Plan of record if this passes

  1. Open the upstream PR against CosmWasm/cosmwasm and CosmWasm/wasmvm.
  2. CosmWasm maintainer review (weeks, not days).
  3. On merge, a separate MsgSoftwareUpgrade proposal asks validators to adopt a junod build carrying the patch.
  4. Post-upgrade, one MsgMigrateContract swaps the live zk-verifier from its current backend to the precompile variant. Same contract address, same interface, same admin, same verification key — only the internal dispatch changes.
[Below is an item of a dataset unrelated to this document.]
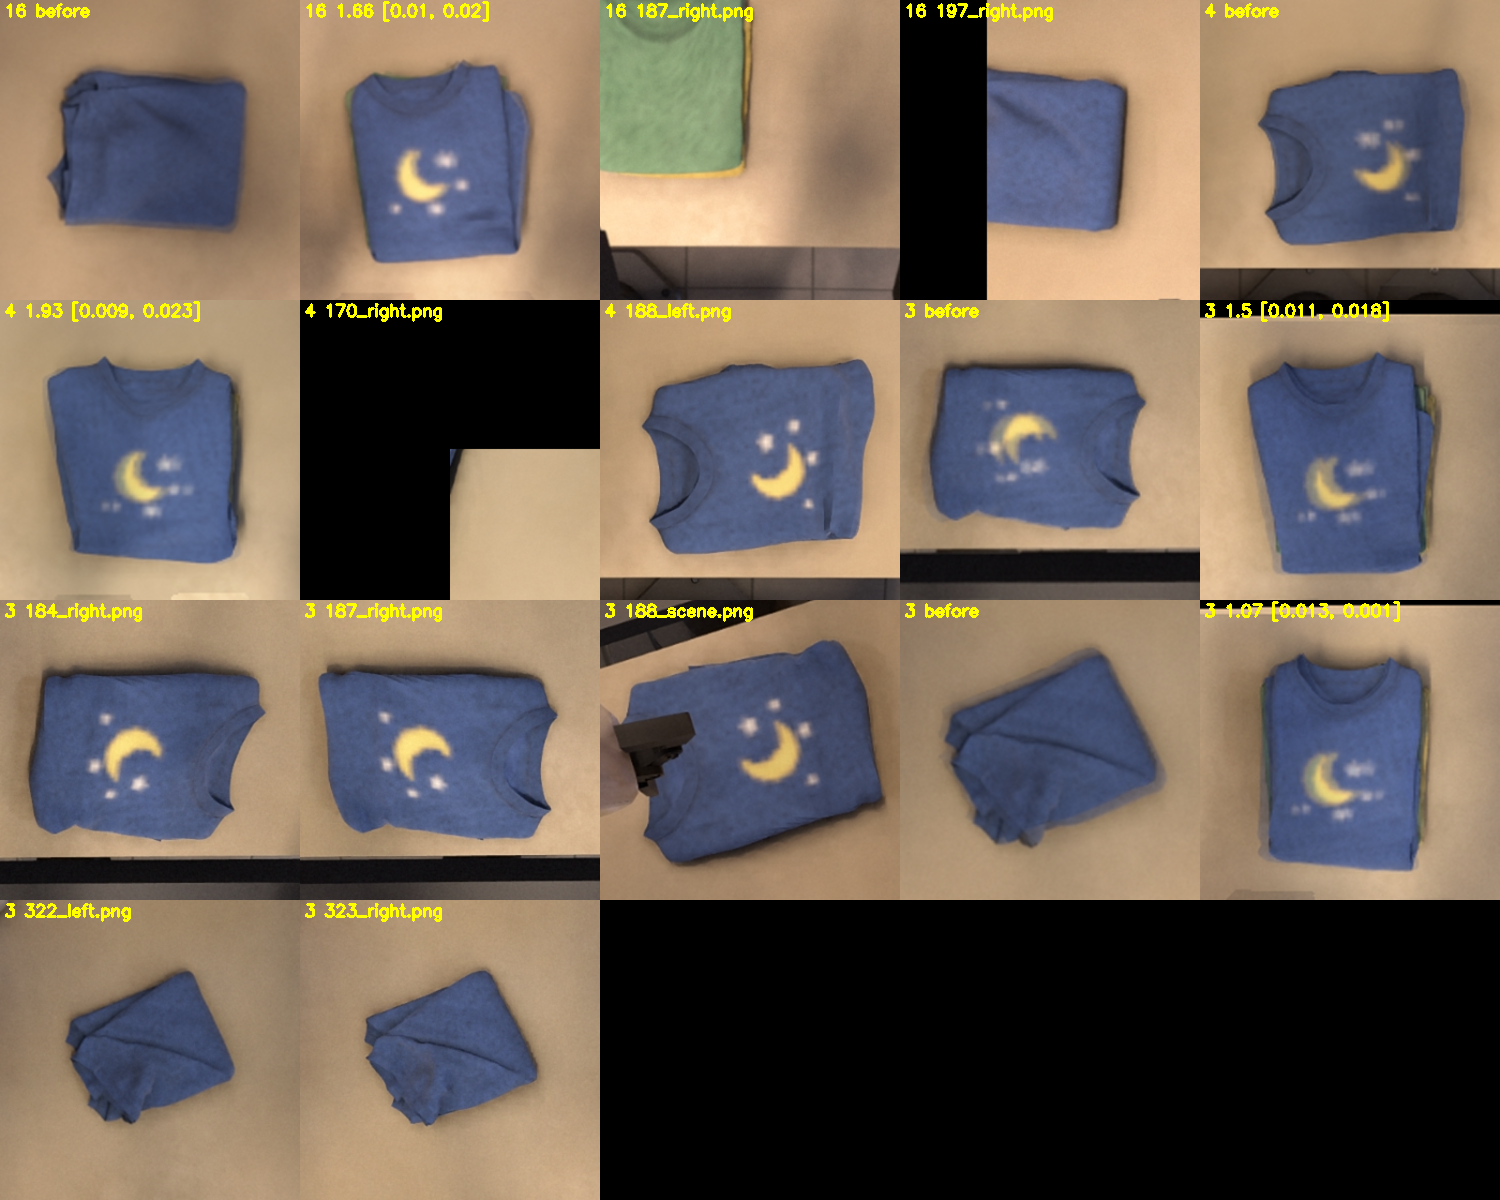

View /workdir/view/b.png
What this proposal does not ask for

  • No community-pool funds — the work is done.
  • No on-chain code execution from this vote.
  • No CosmWasm major-version bump.
  • No new trust assumptions.
  • No validator coordination today — that is the separate software-upgrade step, gated on both this vote and the upstream merge.

Risks and mitigations

  • Consensus break on upgrade — host functions are new imports; existing contracts unchanged; standard upgrade-review gate applies.
  • Denial-of-service via malicious pairing input — input capped at 64 pairs (~2.2M SDK gas) at the VM boundary.
  • Pure-Wasm vs precompile divergence — differential test over 1,000 random proofs asserts identical accept/reject behaviour.
  • Upstream rejects the PR — the host crate is vendorable into a Juno-specific wasmd fork; upstream merge is preferred, not required.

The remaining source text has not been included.